A useful but often-overlooked search criterion is the development team behind app offerings. In many cases, a single developer, whether an individual or a company, will have created multiple integrations for your platform, and these are likely to work well together. Users who like one app are likely to also prefer the UI of other integrations created by the same developer.

Once users have gotten a list of possible integrations to match their search or filter criteria, provide a way to compare them side-by-side. Ideally, users should be able to select two or more apps and see a point-by-point comparison, including pricing, release date, support options, developers, ratings, reviews and features. This may require some editorial work on your part, but the value to your users is worth the effort.

Curate, Curate, Curate!

The most important thing you can do to ensure users have a high-quality experience on your SaaS platform is to only provide the best quality integrations. Even Google, which used to take a hands-off approach to regulating Android apps, has taken a firmer hand in shaping the offerings in the Play Store. In their words,

Since app quality will help determine how apps are organized…we work hard to provide developers with guidance and tools to help them improve app quality.

The content you offer should reflect your brand and the purpose of your platform, with a consistent UX. As you curate apps for your platform, consider novelty, design, usefulness, breadth of appeal and if it’s appropriate, trends and seasons.

You’ll find the information you gain during the curation process can also inform editorial recommendations, and be useful in categorizing apps.

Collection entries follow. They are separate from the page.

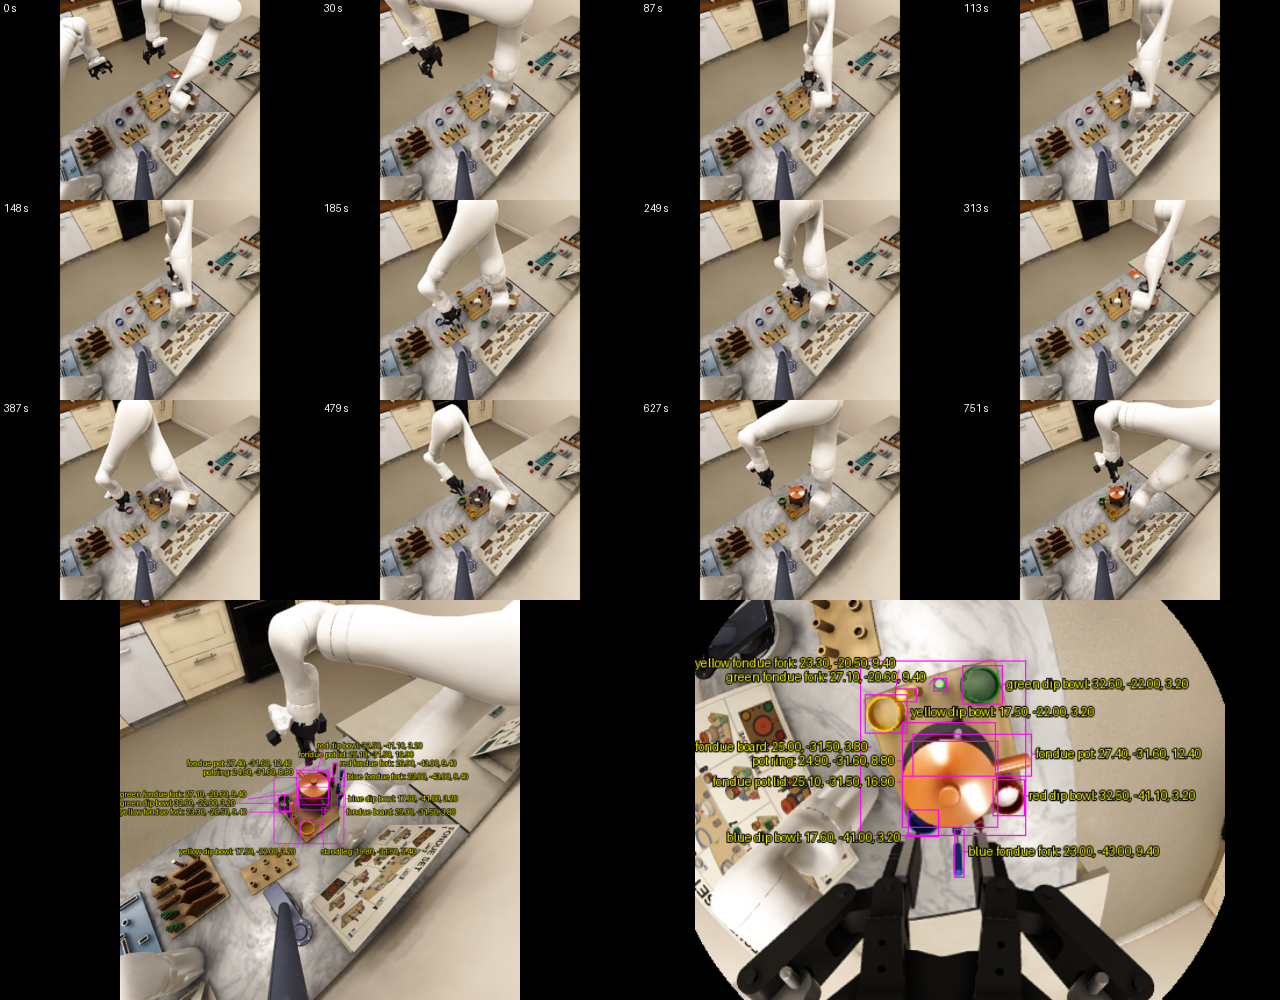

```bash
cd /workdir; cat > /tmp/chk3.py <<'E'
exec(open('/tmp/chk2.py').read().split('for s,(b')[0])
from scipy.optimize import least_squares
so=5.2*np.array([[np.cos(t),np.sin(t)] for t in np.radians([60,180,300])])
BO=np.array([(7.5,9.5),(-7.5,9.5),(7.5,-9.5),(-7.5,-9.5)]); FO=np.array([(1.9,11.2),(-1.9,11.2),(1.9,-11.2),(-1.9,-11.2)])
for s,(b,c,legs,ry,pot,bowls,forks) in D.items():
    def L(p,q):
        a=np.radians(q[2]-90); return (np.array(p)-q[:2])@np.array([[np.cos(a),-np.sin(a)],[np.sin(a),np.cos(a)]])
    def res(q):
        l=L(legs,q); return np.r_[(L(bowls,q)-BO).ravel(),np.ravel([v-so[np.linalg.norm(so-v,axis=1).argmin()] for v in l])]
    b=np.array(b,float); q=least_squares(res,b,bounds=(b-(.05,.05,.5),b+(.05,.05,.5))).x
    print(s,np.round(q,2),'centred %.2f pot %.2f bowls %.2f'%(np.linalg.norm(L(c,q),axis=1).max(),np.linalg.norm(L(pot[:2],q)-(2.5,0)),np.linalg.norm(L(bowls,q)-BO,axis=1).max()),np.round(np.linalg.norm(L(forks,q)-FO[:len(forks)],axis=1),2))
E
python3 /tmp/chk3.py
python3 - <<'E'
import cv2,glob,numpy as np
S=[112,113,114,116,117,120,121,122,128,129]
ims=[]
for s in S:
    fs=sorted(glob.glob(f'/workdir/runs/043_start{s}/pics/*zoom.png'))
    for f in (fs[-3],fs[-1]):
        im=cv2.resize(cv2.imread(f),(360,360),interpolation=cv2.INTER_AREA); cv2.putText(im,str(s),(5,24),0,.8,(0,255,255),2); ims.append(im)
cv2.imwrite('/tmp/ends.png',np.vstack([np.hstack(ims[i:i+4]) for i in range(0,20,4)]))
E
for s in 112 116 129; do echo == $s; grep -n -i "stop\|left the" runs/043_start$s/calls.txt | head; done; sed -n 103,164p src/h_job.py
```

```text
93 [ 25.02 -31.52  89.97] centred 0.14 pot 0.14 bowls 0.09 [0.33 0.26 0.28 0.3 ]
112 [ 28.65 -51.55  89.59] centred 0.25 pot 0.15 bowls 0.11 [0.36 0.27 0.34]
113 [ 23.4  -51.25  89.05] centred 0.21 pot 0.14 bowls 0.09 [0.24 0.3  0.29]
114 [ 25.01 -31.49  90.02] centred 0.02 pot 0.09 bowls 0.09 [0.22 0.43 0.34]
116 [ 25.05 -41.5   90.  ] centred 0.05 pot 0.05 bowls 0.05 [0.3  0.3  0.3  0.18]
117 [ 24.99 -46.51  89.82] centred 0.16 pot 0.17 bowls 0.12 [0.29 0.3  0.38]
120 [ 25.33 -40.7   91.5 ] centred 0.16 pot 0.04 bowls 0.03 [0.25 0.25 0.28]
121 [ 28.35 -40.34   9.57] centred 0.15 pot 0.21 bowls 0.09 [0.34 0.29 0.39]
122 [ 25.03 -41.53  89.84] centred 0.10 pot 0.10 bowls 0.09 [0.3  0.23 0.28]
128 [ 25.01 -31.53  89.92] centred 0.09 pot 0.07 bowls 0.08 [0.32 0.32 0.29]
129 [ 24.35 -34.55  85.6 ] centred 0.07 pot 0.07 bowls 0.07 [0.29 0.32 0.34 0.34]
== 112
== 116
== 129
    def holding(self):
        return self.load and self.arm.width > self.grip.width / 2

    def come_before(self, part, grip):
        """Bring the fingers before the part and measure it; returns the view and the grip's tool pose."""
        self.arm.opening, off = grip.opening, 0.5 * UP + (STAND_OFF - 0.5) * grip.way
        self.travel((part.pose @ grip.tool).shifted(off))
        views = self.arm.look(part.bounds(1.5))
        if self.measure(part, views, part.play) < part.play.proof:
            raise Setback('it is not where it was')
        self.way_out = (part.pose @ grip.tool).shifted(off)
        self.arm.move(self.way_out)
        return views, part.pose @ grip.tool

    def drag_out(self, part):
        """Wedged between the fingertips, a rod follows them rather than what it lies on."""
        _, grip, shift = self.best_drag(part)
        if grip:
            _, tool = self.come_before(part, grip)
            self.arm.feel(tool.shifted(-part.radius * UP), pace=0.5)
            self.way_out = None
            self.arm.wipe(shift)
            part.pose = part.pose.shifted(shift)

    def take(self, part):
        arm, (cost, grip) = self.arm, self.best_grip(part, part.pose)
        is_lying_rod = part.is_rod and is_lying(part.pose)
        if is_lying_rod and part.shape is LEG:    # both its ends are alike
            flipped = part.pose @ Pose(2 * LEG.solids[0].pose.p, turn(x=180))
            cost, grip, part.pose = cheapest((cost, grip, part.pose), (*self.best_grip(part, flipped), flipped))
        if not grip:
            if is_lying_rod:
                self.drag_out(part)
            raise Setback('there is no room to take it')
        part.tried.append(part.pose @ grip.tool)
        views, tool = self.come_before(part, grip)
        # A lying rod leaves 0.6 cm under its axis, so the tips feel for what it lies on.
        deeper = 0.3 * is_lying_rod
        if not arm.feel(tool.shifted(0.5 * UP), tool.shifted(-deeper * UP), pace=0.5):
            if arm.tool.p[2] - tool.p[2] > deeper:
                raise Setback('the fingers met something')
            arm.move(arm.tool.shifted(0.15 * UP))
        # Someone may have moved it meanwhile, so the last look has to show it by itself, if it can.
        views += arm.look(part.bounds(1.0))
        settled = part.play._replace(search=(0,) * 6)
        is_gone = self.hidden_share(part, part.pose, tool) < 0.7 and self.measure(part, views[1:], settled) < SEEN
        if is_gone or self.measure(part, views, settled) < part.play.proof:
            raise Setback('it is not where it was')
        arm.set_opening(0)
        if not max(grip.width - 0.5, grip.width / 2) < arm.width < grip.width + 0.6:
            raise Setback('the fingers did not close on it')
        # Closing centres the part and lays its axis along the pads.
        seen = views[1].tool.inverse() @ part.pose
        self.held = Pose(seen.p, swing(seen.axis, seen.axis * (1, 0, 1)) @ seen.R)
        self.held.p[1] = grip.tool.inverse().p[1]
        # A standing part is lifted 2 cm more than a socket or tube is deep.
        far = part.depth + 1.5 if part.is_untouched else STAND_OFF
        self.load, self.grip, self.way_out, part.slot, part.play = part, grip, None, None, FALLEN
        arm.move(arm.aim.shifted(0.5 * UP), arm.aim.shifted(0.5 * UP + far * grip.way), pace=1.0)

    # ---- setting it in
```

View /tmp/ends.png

Get Creative To Deliver Unique Value

Improving discovery in your marketplace doesn’t necessarily require a total overhaul. Some of the ideas above could be easy upgrades for your platform; others will take more investment. In the meantime, some small tweaks could add a lot of value. 

Here are a few more ideas:

  • Most marketplaces use a thumbnail or icon to represent each app, then provide a video after users click through. GIFs might be a great way to split the difference – one key feature in a quick animation is much easier for users to digest than a video, but could also provide more information up front than a static icon.
  • Rather than showing total downloads and stars, consider other ways to visualize trend and popularity data. Consider showing retention rates, or a line graph of downloads over time.
  • Use media queries to return search results with integrations best suited to the devices your users are on.

SaaS app marketplaces are rapidly evolving. It’s worth experimenting with some creative adjustments or consulting with an area expert like OpenChannel to provide your users a more rewarding app discovery experience.